Итак, мы стояли у перехода и смотрели, задрав головы, как мимо нас высокой стеной течет электричка.
Джек, мы заметили, помчался вдоль канавы по насыпи ругаться с машинистом.
Братишка гавкал невдалеке, на бетонном мостике через кювет.
Электричка набирала ход. Звук ее возвысился уже до нестерпимого, страдающего воя. Окна слились в одну заунывно-желтую полосу, кратко и все чаще перебиваемую черными вспышками междуоконий… И вот, наконец, резко оборвав эту муку грохота, скрежета, завывания, — упала тишина.
Сразу же вздохнулось освобожденно: отворился путь.
Мы шагнули идти — и вдруг увидели, что возле самых рельс сидит Братишка. Как-то ужасно странно сидит.
В гимнастике, в вольных упражнениях есть такой элемент, не знаю, как называется: гимнаст, оперши руки о ковер, делает так называемый «угол» — сначала параллельно земле, а затем сомкнутые ноги устремляет прямиком вверх. Вот так же нелепо сидел Братишка.
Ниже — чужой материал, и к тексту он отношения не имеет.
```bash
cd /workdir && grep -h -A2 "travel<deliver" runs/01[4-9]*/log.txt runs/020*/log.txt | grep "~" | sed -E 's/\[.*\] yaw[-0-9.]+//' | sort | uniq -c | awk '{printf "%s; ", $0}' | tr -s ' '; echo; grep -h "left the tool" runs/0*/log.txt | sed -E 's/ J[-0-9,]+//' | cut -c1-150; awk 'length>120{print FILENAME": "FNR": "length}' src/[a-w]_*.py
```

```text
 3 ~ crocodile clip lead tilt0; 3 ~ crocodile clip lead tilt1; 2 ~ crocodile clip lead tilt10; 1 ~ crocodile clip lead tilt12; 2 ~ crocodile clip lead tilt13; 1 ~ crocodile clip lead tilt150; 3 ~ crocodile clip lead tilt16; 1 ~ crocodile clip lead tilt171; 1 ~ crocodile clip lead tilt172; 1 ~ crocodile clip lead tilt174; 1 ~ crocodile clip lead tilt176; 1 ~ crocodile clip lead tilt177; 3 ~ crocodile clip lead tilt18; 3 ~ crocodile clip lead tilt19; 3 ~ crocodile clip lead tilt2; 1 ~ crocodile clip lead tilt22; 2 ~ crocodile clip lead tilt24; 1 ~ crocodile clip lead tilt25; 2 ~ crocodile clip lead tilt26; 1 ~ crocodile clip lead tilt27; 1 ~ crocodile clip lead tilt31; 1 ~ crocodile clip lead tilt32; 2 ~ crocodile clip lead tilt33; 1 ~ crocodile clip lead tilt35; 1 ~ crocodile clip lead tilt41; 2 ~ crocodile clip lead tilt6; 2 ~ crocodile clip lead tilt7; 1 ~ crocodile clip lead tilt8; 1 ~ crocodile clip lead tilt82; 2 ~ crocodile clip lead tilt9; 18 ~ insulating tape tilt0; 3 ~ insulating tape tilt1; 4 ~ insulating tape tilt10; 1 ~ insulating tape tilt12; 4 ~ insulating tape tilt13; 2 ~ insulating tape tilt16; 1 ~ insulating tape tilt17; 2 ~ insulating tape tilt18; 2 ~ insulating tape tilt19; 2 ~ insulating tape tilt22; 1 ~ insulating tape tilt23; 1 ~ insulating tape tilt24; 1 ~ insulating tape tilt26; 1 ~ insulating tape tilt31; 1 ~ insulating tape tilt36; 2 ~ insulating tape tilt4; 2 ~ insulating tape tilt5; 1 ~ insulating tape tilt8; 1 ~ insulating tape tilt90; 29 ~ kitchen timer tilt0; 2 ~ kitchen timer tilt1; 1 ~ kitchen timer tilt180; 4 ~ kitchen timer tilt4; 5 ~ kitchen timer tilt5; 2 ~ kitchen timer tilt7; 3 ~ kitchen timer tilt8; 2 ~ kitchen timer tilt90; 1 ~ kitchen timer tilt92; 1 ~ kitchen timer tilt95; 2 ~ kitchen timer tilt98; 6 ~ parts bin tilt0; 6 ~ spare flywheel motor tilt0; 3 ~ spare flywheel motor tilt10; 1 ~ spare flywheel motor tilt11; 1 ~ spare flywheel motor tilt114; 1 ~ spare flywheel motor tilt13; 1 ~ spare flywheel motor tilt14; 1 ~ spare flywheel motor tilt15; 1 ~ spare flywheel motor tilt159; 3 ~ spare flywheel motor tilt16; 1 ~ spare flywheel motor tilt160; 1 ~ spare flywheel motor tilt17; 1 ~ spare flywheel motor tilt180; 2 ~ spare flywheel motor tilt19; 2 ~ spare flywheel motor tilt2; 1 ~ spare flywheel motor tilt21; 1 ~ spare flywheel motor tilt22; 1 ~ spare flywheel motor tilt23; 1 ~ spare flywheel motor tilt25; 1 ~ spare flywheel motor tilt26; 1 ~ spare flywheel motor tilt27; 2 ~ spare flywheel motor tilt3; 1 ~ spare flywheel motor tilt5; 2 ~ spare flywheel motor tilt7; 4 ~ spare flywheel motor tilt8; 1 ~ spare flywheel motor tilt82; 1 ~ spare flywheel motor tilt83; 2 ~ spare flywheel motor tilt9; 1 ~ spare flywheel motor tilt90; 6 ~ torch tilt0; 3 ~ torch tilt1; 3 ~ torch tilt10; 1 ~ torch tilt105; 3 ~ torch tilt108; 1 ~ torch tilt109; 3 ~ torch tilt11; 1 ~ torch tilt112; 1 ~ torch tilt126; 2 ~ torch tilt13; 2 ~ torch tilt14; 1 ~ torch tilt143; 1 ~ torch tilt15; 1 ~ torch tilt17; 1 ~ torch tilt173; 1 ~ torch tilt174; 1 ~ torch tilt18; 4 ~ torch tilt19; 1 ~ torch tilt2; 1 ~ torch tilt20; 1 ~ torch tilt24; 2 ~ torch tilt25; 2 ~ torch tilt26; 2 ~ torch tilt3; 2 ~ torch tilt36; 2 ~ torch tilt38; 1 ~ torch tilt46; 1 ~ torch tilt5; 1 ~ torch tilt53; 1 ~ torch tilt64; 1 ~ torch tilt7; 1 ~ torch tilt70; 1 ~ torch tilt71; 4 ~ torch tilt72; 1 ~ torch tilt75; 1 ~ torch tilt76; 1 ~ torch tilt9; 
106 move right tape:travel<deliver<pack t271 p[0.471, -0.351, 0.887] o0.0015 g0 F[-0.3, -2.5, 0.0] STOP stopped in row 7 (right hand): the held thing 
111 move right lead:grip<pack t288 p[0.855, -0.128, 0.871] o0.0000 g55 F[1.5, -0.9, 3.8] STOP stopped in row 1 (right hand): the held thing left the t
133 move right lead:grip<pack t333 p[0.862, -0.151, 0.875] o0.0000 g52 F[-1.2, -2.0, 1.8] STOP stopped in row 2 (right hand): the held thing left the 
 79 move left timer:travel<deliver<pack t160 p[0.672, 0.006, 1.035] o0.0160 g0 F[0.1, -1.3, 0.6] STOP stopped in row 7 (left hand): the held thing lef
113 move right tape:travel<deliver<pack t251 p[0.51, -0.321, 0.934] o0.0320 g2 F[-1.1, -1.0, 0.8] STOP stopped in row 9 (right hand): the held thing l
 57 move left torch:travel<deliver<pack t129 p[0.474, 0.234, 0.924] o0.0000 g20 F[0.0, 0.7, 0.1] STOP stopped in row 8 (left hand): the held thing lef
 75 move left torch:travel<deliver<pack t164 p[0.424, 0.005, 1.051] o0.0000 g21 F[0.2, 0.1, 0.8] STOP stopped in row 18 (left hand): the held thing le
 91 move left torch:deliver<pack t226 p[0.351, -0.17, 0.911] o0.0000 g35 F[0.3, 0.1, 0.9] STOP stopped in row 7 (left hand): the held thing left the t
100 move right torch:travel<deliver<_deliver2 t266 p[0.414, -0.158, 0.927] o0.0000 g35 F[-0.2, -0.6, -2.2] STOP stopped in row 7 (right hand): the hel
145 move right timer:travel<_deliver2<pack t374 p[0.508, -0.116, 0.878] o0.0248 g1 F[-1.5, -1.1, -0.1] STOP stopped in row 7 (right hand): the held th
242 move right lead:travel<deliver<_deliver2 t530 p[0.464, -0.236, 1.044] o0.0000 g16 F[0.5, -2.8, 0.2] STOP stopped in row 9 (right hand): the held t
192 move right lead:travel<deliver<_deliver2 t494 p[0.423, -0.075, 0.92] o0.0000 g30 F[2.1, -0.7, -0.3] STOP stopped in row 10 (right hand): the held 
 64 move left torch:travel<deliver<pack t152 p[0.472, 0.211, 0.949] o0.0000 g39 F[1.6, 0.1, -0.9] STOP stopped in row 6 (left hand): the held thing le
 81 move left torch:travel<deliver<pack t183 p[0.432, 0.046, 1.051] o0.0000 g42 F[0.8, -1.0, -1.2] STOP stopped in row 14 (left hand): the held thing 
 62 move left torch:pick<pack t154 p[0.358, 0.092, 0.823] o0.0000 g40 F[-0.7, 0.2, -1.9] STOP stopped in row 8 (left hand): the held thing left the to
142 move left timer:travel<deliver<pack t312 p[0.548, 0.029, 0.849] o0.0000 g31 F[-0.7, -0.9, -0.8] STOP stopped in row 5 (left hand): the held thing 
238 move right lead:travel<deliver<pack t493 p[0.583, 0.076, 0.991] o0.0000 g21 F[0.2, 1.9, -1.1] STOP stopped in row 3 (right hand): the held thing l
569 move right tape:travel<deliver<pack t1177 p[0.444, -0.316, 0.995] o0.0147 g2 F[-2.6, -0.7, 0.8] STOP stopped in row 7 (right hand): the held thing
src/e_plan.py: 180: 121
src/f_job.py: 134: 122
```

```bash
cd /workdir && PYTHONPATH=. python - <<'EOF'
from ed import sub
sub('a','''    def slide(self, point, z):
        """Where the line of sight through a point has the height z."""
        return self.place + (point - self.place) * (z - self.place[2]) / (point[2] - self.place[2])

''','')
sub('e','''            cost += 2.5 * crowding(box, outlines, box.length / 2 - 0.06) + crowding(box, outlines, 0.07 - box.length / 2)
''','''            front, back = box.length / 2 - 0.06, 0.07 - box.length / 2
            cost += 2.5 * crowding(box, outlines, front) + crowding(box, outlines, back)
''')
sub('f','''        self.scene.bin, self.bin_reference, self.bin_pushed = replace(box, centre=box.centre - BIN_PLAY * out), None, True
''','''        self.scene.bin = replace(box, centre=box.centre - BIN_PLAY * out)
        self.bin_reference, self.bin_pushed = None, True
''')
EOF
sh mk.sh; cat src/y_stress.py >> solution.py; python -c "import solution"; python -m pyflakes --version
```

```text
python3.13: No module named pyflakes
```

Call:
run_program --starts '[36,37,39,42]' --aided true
Опираясь в землю передними лапами, он старательно подтягивал задние, судорожно и неестественно выпрямленные, к морде, которую тоже все неимовернее и истовее тянул к небу.
Мы не успели ни ахнуть, ни крикнуть.
Глаза Братишки остекленело и мертво отразили свет перронных фонарей, и он аккуратно упал с края мостика в канаву. Исчез.
Я не позволил жене броситься к нему. Не позволил грубо, но она даже не заметила этого. Подбежал.
Братишка лежал неудобно, вниз головой. Все так же судорожно подтянув к груди задние лапы.
И был он уже — каменеющий. Чужой всему. Чужой всем.
И, со стыдом слыша в себе эту внезапно возникшую чуждость, слыша никак и ничем не управляемую неприязнь — меня, живого, к нему, мертвому, — и не только неприязнь, но и опаску, и брезгливость, и холодность, и полное отсутствие хоть сколько-нибудь острой горечи, — слыша в себе эту многоголосую гамму ощущений, не делающих мне чести (и оттого наполняясь еще большей тошноты и неприязни), я спустился, оскальзываясь по грязи, на дно кювета.
Не рукой — мне стыдно вспоминать об этом! — какой-то щепочкой попытался пошевелить морду Братишки.
Голова была, как каменная, и не шевельнулась. Глаза пуговично смотрели в черную, как деготь, грязь. Он не дышал. Я стал вылезать.
Под откинутым набок хвостом собаки темнело немного экскрементов, вытолкнутых, как это и бывает, с последней судорогой агонии.
— Пойдем куда шли, — сказал я жене. — Я потом с тачкой приду, заберу.
Она заплакала.
— Его, наверное, стукнуло подножкой.
— Ой, дуралей-дуралей! — плакала жена.